I actually have another question about this. Are you saying that if a girl goes to Planned Parenthood seeking an abortion, she’s going to be forced to schedule a court date with a judge before she can receive the procedure to which she is constitutionally entitled?
Yes. And you’re begging the question by saying flatly that she is constitutionaly entitled to an abortion. No court has ever held that a minor has an absolute constitutional right to an abortion under all circumstances.
And I fervently hope no court ever will.
I also think the judge should have to automatically take a girl’s word about fear of abuse and not be allowed any discretion in the matter. Anything else will either cause girls to seek less safe abortions or will carry a risk of putting them into abusive situations.
Ha ha! Then what’s the role of the judge? Why can’t the girl just write a note for the file, saying she fears abuse? In fact, that will take too long. Why not have a pre-printed form: “I DO DO NOT fear abuse (check only one).”
Bricker:
An eleven-year-old? A ten-year-old? By the mere fact that they are old enough to get pregnant, they are old enough to decide this issue for themselves?

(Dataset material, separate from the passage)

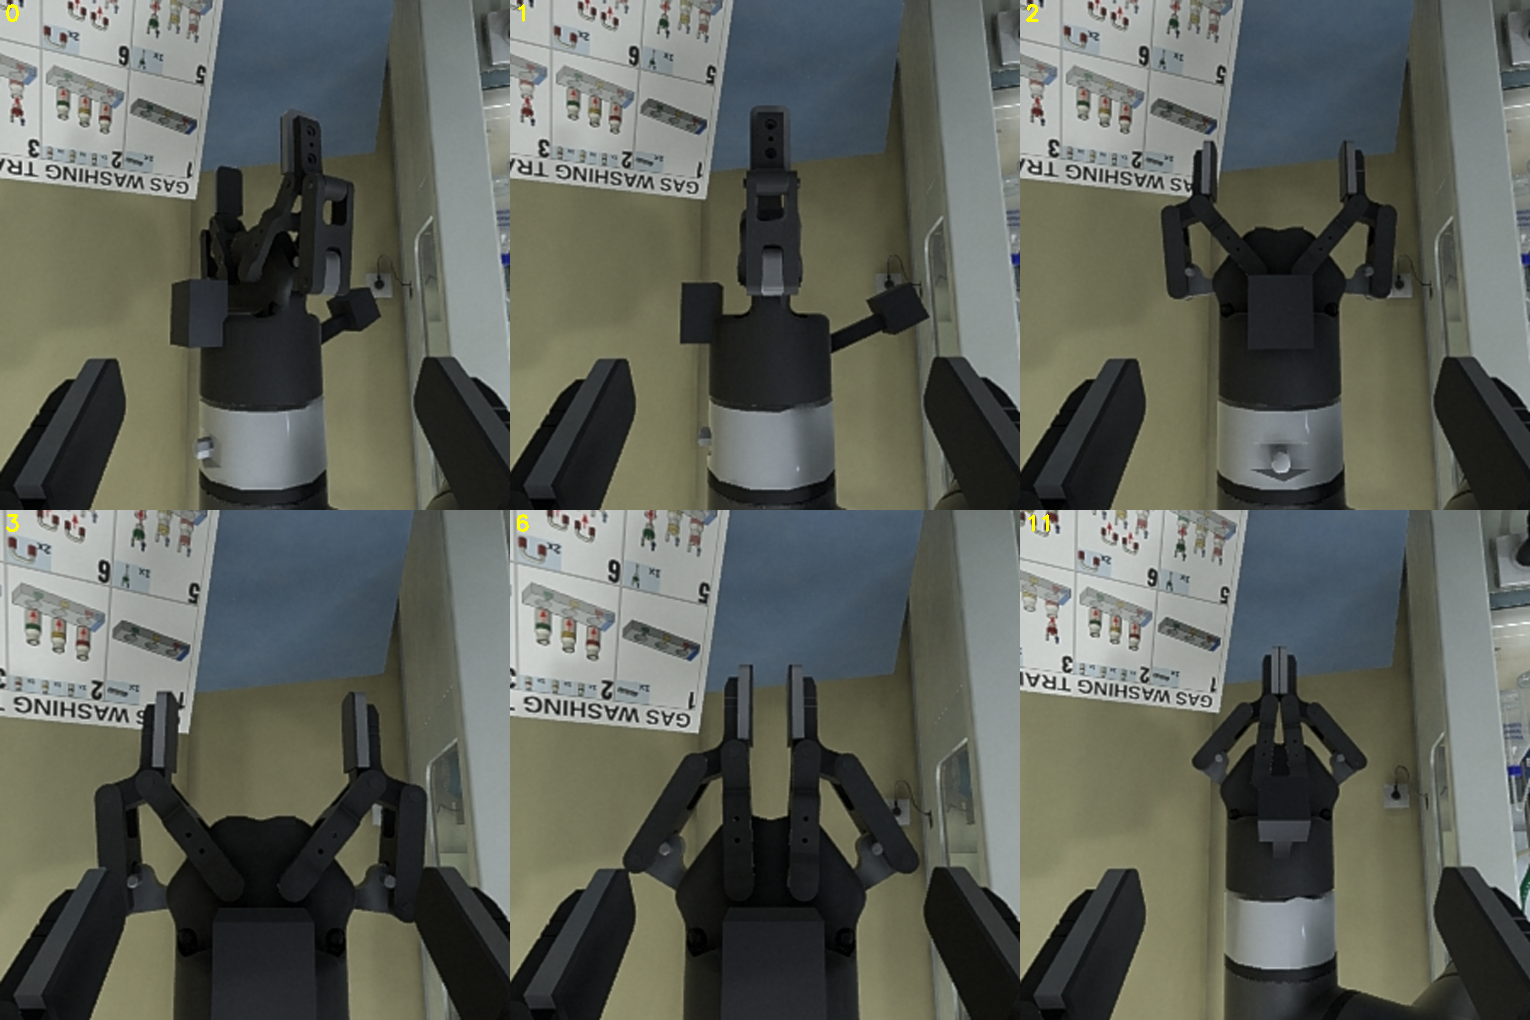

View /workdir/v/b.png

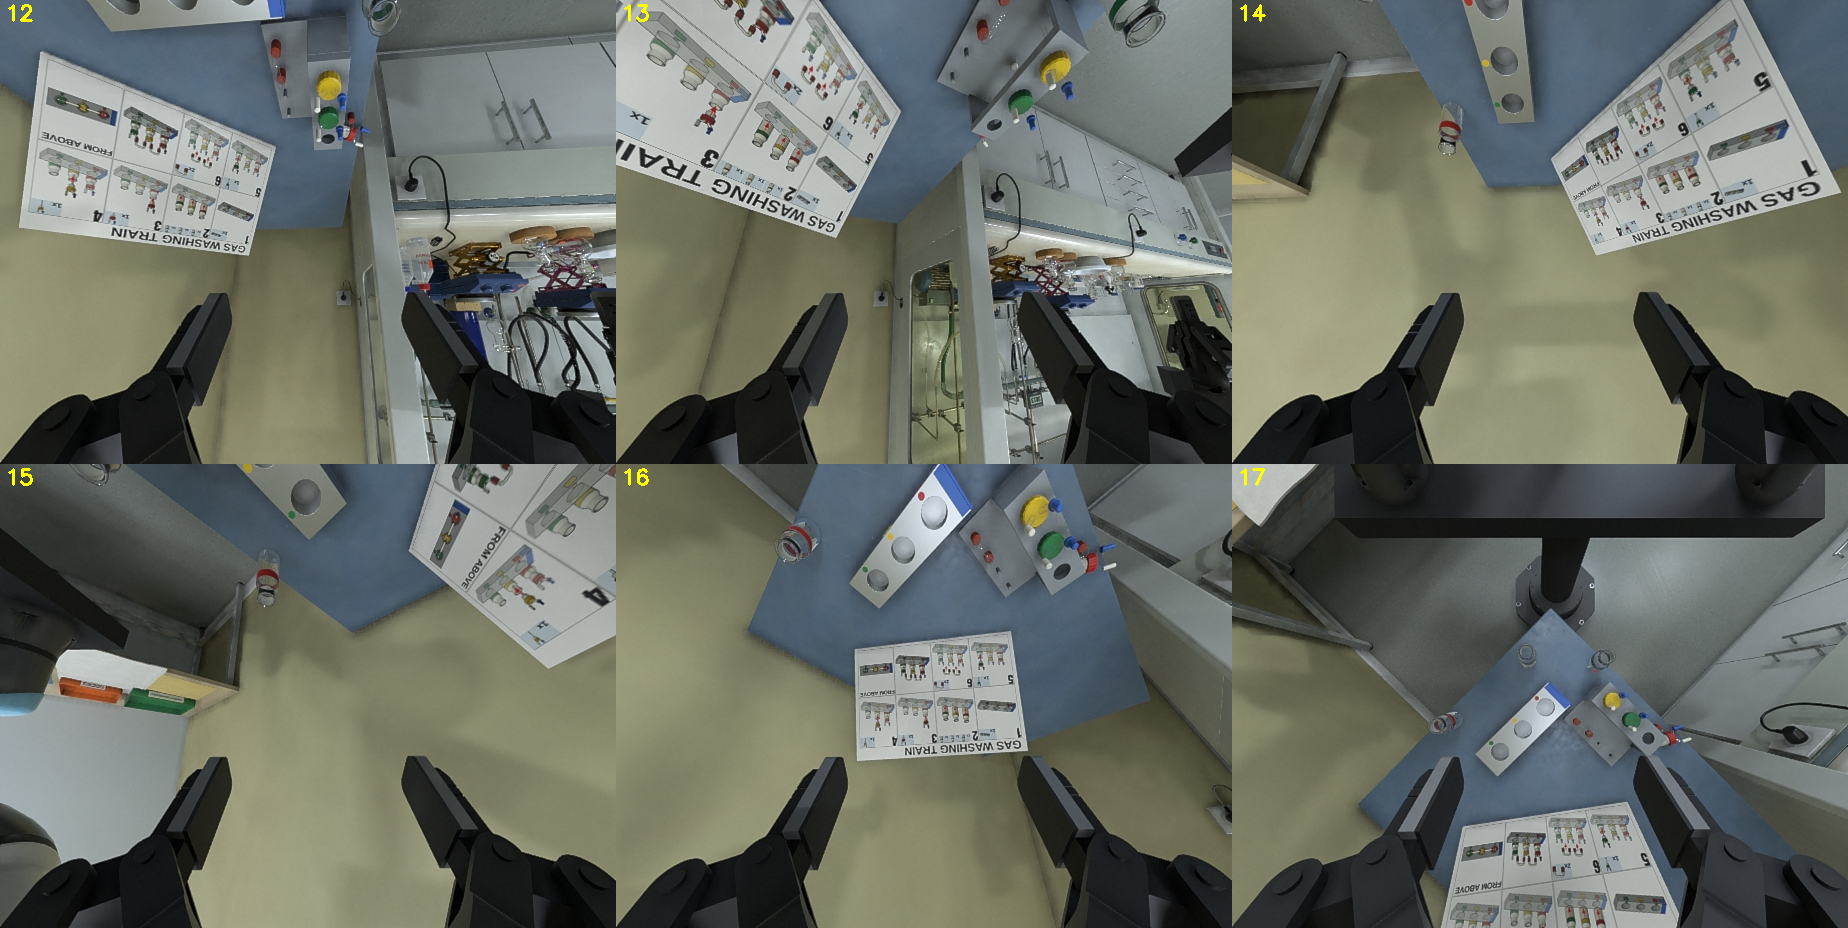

Anyone too young to make the decision is way too young to have babies and should have an abortion. However, I just don’t think anyone is in a better position to make that judgment than the girl herself. If she says she wants to give birth to the baby, I think she should have the legal right to do so, no matter how young she is.
A position reached, no doubt, on the principles of strict construction and textualism. It’s surely not simple result-driven jurisprudence, is it? :dubious:
Why, yes.
I contend, as I always have, that abortion is simply not a federal constitutional question - that Roe v. Wade was wrongly decided. It follows as does the night from the day that STATES are the ones that have the power to regulate (or prohibit) abortion.
I’ve said many times, for example, that I would be horrified at a decision from the Supreme Court that overruled Roe by finding that an unborn child has a federal constitutional right to due process, and thus cannot be aborted.
Note that I want EXACTLY THIS RESULT: I want abortion prohibited, because I believe it is murder. But I do NOT wnat it prohibited by interpretation of the federal constitution, because that would be … activist.
Got it now?
So - based on that framework, I of course believe it’s for the states to regulate abortion as they see fit, which includes parental notification if the people of that state believe it’s wise.
We keep our legal system separate from what we individually may pray for, for some damn good reasons.
Yes, of course - I was not suggesting that the legal system be based on my prayers; I was merely noting that I strongly wished and prayed for a particular result to occur, not as a result of my prayers, but in consonance with them.
[QUOTE=Diogenes the Cynic]
This is begging the question. He will weight her credibility how? Against what? Is he just going to use his magic judge powers of divination to decide if a teenager is telling the truth?
I would assume that the judge will do just what I’ve witnessed in court:
Judge (asking questions of a minor): Do you know the difference between telling the truth and telling a lie?
Minor: Yes.
Judge: OK. Tell me what the difference is.
Minor: The truth is something that really happened. A lie is something that didn’t happen, but that you say did.
Judge: Sounds like he knows the difference between a lie and the truth to me. He can tesitfy.
And this was a 6 year old boy that had witnessed the murder of his mother by his father.
No magic powers needed at all and judges do the exact same thing every day of the week.